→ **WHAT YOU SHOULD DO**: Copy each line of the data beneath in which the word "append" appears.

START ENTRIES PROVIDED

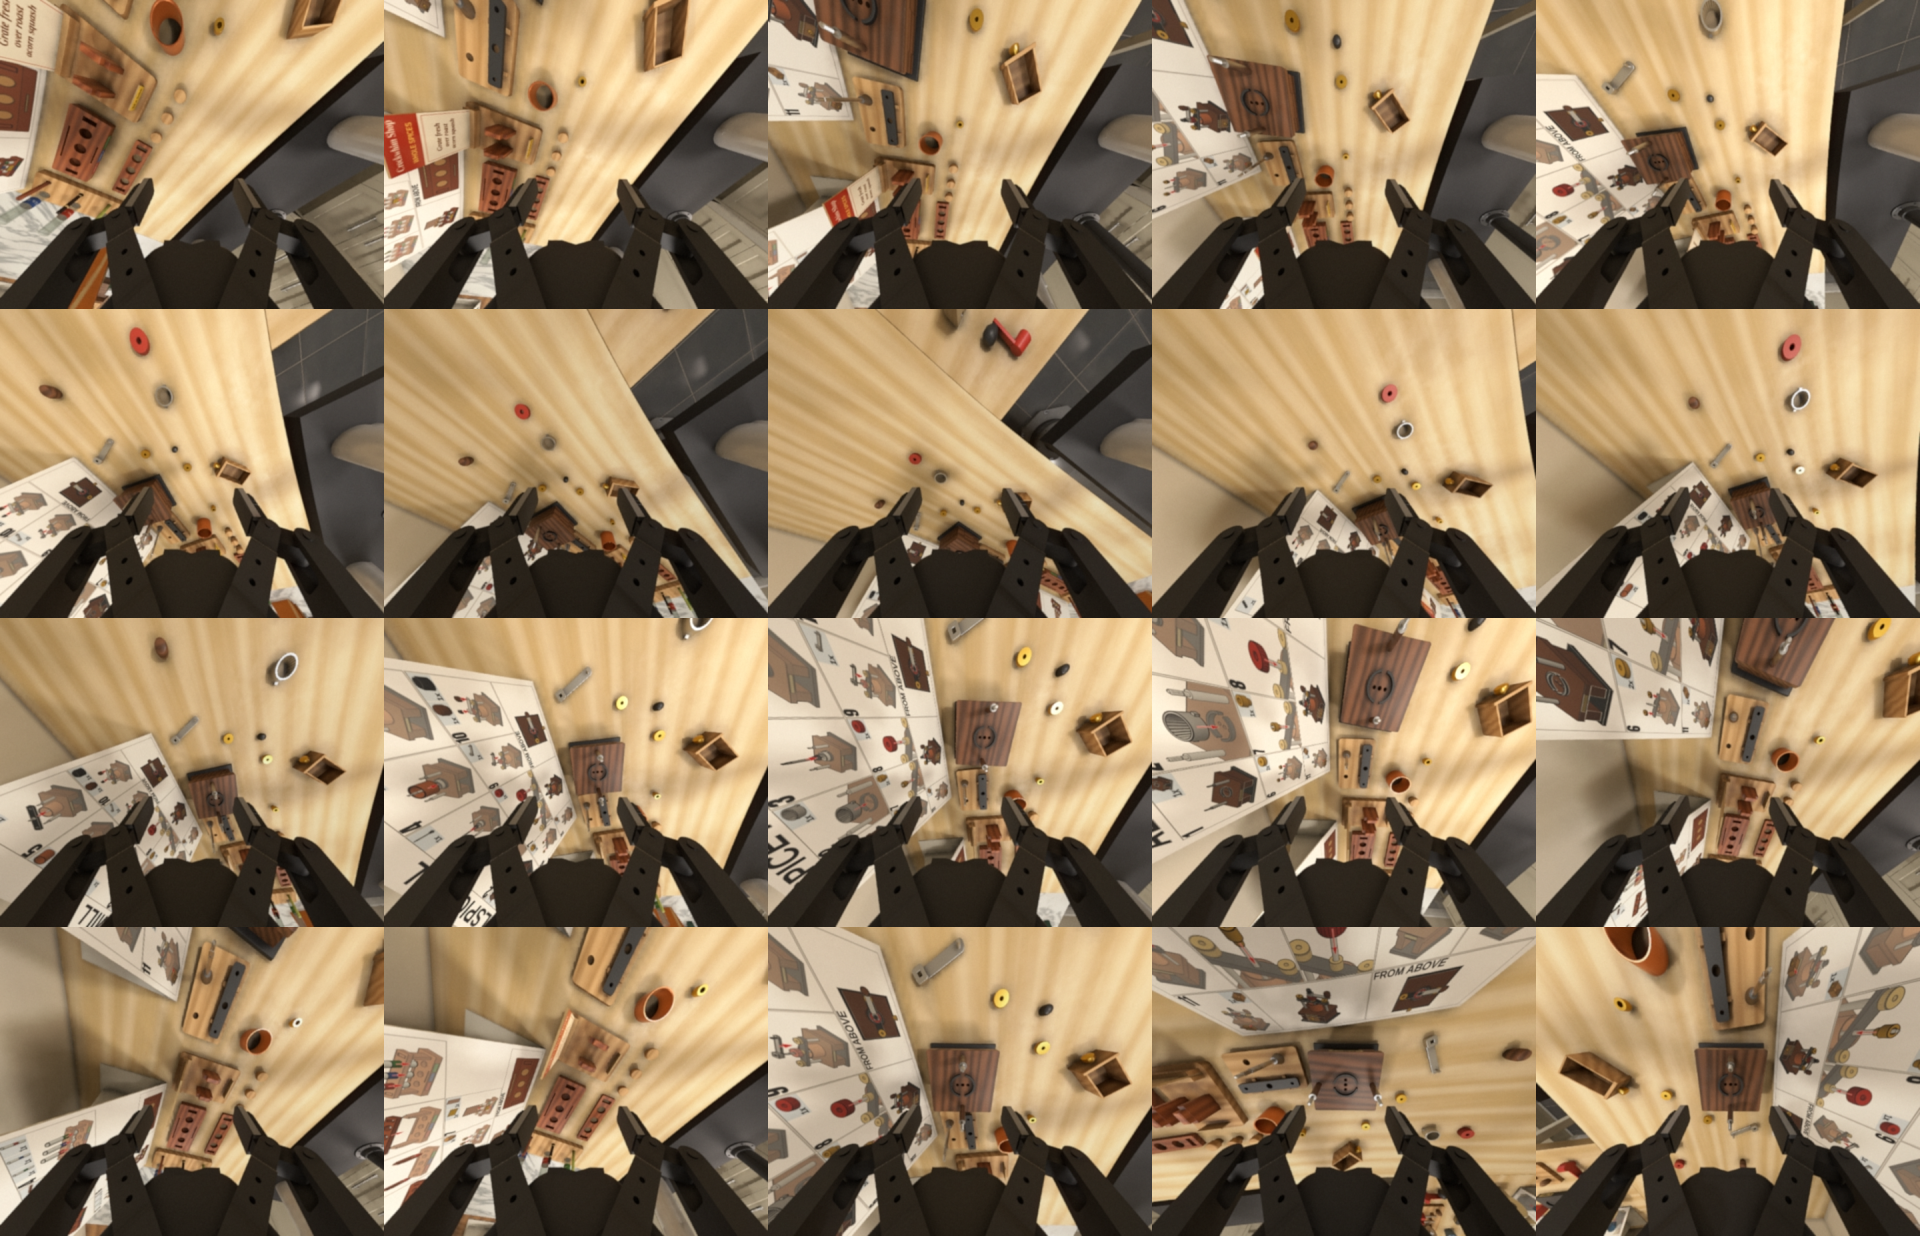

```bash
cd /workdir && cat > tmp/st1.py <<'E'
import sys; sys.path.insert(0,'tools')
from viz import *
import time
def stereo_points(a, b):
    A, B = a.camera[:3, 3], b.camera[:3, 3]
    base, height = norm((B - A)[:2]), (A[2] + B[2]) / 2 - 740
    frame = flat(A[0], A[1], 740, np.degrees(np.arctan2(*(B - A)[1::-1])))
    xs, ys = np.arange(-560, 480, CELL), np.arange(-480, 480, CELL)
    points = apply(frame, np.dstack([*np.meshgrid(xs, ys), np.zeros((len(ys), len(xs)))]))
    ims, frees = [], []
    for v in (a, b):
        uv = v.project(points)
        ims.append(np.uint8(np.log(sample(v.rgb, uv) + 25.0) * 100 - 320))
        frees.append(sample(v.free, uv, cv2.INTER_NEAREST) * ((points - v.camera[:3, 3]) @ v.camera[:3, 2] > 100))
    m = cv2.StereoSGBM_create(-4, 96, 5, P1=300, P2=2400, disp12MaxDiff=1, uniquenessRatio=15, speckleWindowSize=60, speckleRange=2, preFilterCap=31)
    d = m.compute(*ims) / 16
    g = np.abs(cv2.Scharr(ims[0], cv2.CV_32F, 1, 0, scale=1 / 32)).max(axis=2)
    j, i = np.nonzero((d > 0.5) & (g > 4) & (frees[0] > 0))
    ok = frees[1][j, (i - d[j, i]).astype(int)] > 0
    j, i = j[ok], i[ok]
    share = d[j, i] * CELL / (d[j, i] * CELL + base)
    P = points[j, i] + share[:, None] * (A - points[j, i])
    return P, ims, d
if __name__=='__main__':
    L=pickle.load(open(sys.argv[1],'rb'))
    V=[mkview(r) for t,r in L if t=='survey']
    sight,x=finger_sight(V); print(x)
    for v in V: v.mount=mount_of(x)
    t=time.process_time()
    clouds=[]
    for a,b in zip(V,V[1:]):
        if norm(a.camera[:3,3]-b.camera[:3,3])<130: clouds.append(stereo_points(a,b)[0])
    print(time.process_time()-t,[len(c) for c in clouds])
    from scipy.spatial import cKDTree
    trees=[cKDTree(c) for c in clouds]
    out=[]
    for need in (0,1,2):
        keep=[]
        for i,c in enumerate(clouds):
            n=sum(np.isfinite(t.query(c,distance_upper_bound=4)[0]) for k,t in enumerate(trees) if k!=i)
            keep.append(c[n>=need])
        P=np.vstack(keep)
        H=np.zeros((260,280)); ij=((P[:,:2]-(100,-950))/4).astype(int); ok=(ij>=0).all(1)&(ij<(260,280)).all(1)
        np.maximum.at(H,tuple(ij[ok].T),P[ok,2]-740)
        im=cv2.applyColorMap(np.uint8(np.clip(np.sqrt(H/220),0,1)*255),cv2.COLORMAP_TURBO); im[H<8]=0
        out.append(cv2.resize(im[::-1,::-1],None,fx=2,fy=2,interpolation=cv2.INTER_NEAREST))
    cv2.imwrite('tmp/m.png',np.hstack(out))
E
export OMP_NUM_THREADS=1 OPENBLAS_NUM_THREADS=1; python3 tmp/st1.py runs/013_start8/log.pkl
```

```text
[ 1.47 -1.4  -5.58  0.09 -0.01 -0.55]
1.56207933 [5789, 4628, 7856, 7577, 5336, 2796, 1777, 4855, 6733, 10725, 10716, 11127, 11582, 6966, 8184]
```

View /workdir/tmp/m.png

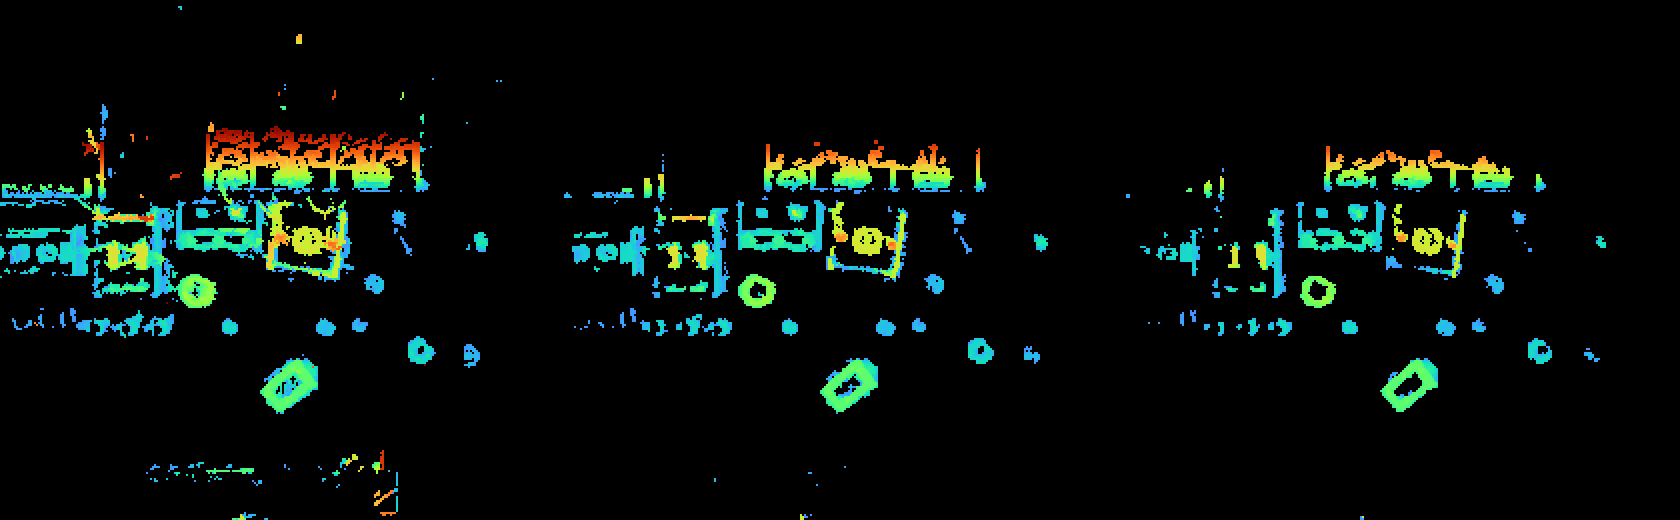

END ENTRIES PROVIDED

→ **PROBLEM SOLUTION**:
        ims.append(np.uint8(np.log(sample(v.rgb, uv) + 25.0) * 100 - 320))
        frees.append(sample(v.free, uv, cv2.INTER_NEAREST) * ((points - v.camera[:3, 3]) @ v.camera[:3, 2] > 100))
        if norm(a.camera[:3,3]-b.camera[:3,3])<130: clouds.append(stereo_points(a,b)[0])
            keep.append(c[n>=need])
        out.append(cv2.resize(im[::-1,::-1],None,fx=2,fy=2,interpolation=cv2.INTER_NEAREST))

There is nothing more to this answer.